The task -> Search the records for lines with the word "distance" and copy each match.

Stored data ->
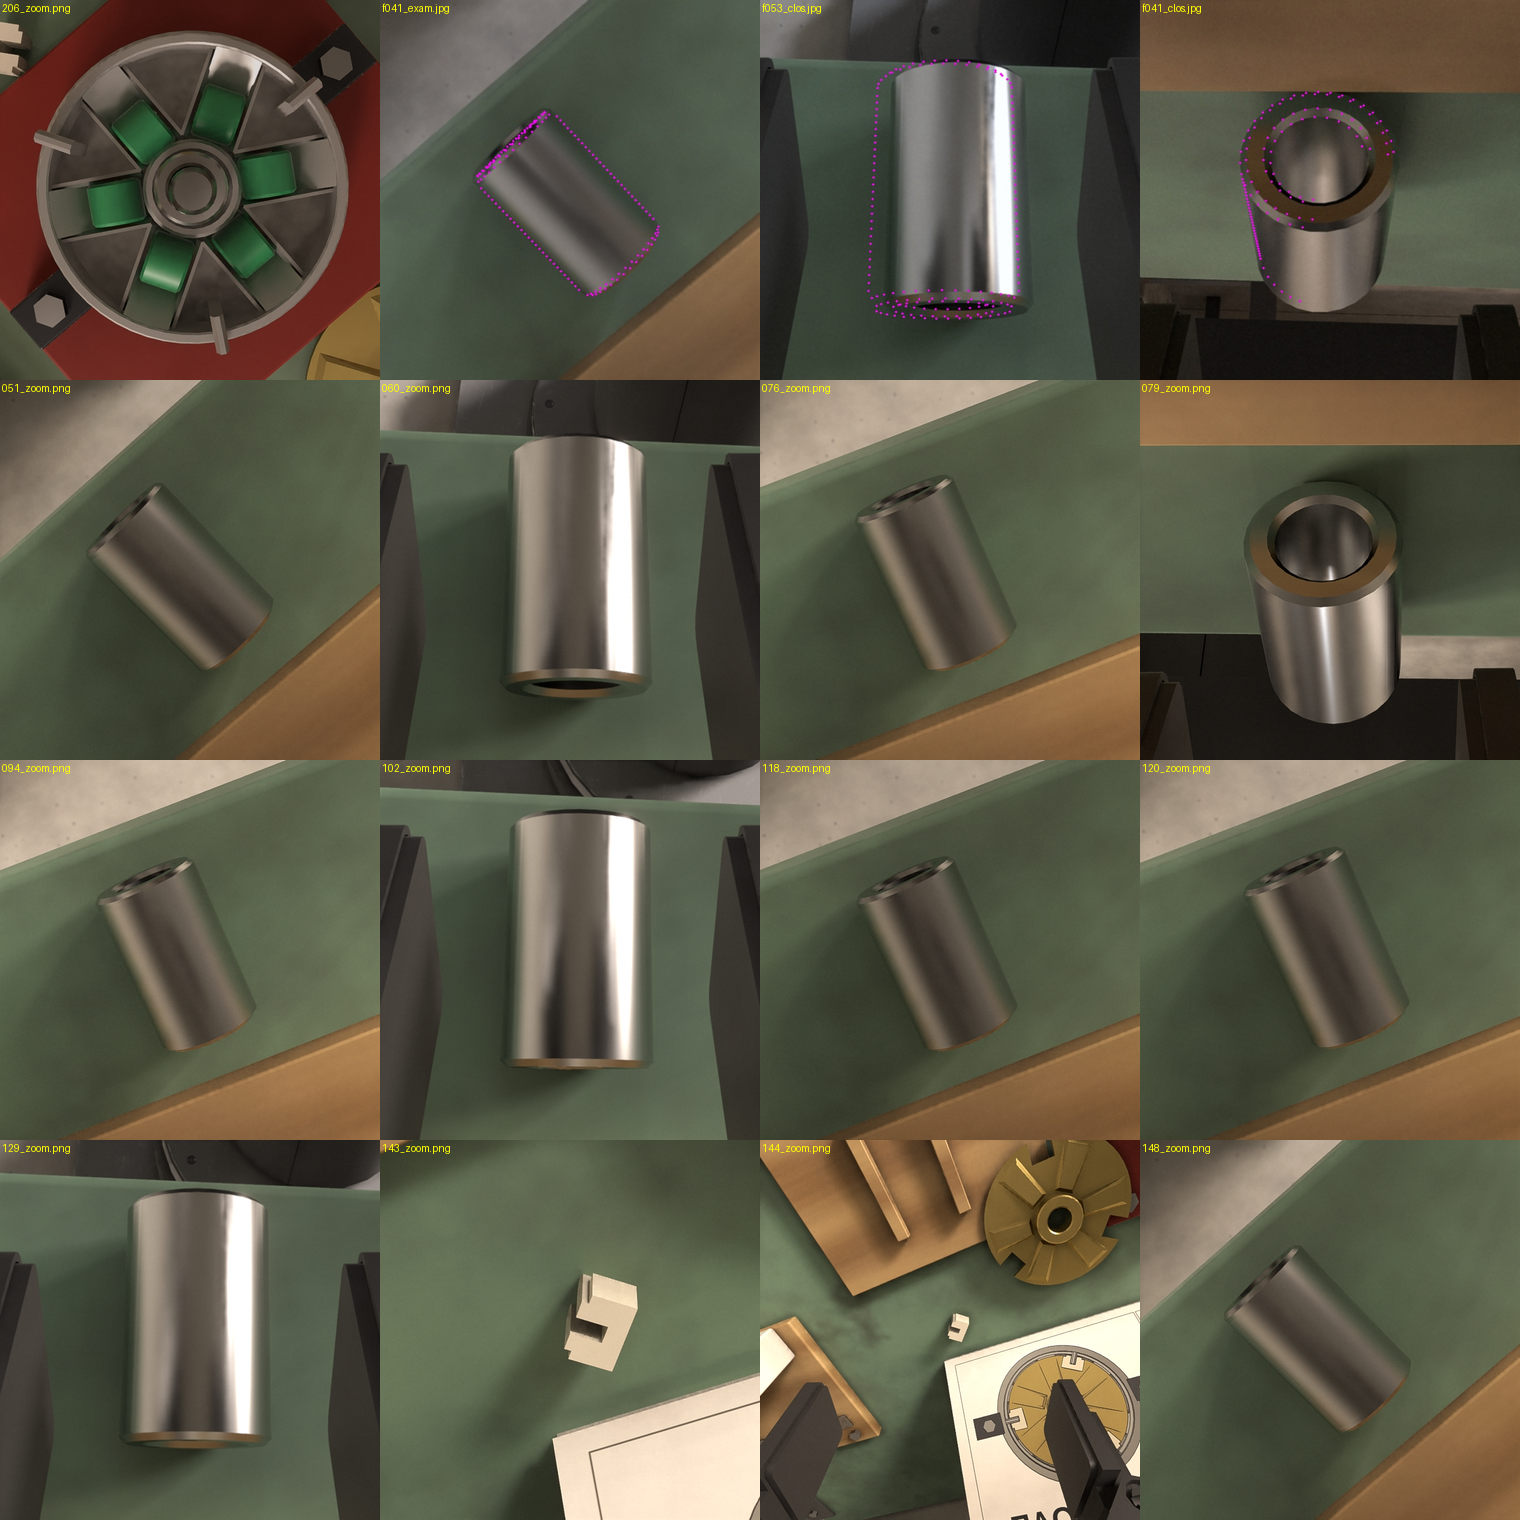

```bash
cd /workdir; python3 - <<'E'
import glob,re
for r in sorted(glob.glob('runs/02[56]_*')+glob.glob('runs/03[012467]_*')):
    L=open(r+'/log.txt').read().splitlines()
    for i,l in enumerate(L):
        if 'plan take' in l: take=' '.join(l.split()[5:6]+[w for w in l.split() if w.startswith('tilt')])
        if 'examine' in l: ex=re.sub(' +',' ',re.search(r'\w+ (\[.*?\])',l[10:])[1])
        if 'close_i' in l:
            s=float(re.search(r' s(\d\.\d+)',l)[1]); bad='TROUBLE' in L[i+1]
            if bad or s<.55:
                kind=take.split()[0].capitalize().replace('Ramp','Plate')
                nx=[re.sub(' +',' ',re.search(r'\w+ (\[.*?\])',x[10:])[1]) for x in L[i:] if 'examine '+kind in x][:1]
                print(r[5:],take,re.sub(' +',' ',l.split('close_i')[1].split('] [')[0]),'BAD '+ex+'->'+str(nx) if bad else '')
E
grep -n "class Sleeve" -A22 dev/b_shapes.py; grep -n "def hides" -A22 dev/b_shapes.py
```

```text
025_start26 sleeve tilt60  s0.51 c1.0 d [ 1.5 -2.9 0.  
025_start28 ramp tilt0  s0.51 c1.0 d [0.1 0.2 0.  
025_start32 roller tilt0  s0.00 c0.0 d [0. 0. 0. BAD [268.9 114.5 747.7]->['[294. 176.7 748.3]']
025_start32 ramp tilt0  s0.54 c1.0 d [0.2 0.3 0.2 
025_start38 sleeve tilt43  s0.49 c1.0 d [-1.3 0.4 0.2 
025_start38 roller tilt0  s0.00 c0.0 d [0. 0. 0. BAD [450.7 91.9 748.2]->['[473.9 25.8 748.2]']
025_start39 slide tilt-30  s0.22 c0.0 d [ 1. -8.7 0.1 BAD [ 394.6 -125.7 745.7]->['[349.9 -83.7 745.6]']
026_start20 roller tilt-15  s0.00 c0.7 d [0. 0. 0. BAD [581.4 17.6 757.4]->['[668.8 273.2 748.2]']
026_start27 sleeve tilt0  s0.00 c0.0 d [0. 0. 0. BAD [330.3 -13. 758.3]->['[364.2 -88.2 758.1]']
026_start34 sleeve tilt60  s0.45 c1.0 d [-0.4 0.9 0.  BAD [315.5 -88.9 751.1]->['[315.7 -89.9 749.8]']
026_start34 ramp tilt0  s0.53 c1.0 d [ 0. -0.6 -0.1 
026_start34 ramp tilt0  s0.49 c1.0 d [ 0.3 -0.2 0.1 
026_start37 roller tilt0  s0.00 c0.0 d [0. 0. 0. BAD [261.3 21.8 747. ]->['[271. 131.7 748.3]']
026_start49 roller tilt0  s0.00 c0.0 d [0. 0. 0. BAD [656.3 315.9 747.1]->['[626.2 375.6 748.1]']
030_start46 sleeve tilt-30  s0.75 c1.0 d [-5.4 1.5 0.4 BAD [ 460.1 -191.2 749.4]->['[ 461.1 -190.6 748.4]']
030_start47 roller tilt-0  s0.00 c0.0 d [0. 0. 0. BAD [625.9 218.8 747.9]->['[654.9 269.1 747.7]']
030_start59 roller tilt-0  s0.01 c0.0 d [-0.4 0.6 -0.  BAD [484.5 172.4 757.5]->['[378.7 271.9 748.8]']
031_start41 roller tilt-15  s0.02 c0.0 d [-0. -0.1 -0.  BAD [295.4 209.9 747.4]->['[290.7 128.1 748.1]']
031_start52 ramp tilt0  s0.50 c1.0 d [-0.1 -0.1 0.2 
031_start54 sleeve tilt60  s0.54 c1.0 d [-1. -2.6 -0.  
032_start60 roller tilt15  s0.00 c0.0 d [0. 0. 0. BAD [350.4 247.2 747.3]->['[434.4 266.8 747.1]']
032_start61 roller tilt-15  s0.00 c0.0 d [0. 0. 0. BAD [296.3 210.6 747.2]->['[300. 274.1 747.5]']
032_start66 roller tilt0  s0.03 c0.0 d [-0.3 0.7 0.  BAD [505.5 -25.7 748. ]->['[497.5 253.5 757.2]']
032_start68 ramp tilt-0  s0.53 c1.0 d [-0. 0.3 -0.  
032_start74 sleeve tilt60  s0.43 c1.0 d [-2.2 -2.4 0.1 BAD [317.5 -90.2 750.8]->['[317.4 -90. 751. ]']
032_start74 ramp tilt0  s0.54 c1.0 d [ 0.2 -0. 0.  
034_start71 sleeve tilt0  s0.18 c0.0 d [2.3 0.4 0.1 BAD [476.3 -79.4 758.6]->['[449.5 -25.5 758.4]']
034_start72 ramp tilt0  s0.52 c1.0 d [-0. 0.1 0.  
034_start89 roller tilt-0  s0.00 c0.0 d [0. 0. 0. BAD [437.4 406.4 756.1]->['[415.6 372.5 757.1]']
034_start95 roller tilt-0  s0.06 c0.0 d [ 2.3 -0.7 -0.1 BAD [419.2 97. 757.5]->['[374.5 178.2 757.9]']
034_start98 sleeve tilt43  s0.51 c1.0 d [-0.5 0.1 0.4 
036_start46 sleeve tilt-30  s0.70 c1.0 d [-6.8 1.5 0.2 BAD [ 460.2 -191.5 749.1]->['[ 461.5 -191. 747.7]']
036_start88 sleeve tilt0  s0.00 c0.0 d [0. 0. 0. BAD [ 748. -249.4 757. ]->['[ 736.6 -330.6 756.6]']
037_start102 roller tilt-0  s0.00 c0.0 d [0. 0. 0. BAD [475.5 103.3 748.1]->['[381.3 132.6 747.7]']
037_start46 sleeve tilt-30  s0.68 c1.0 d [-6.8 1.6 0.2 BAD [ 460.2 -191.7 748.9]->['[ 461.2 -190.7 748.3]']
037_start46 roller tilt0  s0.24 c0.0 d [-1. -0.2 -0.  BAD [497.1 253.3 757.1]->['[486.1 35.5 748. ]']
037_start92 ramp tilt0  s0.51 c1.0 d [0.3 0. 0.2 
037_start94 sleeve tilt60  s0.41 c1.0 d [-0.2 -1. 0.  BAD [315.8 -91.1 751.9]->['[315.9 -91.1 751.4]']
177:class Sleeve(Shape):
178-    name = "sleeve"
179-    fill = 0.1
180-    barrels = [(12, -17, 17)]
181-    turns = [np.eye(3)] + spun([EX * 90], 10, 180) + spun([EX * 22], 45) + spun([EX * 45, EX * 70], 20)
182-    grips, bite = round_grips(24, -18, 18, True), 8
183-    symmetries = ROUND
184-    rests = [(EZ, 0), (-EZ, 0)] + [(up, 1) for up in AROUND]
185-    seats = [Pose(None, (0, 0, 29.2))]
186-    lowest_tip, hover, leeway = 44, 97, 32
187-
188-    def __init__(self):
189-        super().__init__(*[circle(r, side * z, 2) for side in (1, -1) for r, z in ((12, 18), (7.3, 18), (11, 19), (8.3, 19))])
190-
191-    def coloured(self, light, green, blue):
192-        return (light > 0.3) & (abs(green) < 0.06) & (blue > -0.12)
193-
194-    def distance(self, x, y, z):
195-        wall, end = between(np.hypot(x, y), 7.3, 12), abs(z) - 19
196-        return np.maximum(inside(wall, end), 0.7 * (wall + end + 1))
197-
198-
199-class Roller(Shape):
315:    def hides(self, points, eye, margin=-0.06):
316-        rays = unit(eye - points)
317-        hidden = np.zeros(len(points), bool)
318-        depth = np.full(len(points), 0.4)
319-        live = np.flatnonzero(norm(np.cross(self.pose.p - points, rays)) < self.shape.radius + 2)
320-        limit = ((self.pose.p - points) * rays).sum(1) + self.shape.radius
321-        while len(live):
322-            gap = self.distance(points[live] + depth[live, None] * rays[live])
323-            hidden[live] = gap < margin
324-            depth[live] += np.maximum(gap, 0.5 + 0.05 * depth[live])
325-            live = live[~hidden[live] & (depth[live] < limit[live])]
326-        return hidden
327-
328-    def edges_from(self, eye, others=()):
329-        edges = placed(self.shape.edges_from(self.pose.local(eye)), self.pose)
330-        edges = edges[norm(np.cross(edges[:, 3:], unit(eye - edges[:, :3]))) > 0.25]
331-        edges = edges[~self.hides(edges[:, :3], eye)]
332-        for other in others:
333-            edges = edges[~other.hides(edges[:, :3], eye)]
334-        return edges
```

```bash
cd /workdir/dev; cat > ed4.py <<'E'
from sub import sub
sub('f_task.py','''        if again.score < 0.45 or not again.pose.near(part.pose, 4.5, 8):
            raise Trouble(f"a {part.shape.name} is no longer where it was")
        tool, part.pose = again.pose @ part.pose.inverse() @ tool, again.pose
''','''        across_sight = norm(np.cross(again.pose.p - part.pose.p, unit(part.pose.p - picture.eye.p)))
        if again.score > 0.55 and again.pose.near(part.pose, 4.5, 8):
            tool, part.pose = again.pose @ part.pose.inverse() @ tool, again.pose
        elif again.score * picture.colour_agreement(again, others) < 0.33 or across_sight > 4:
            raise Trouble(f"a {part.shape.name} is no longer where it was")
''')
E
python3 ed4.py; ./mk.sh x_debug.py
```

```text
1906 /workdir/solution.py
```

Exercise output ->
194-    def distance(self, x, y, z):
322-            gap = self.distance(points[live] + depth[live, None] * rays[live])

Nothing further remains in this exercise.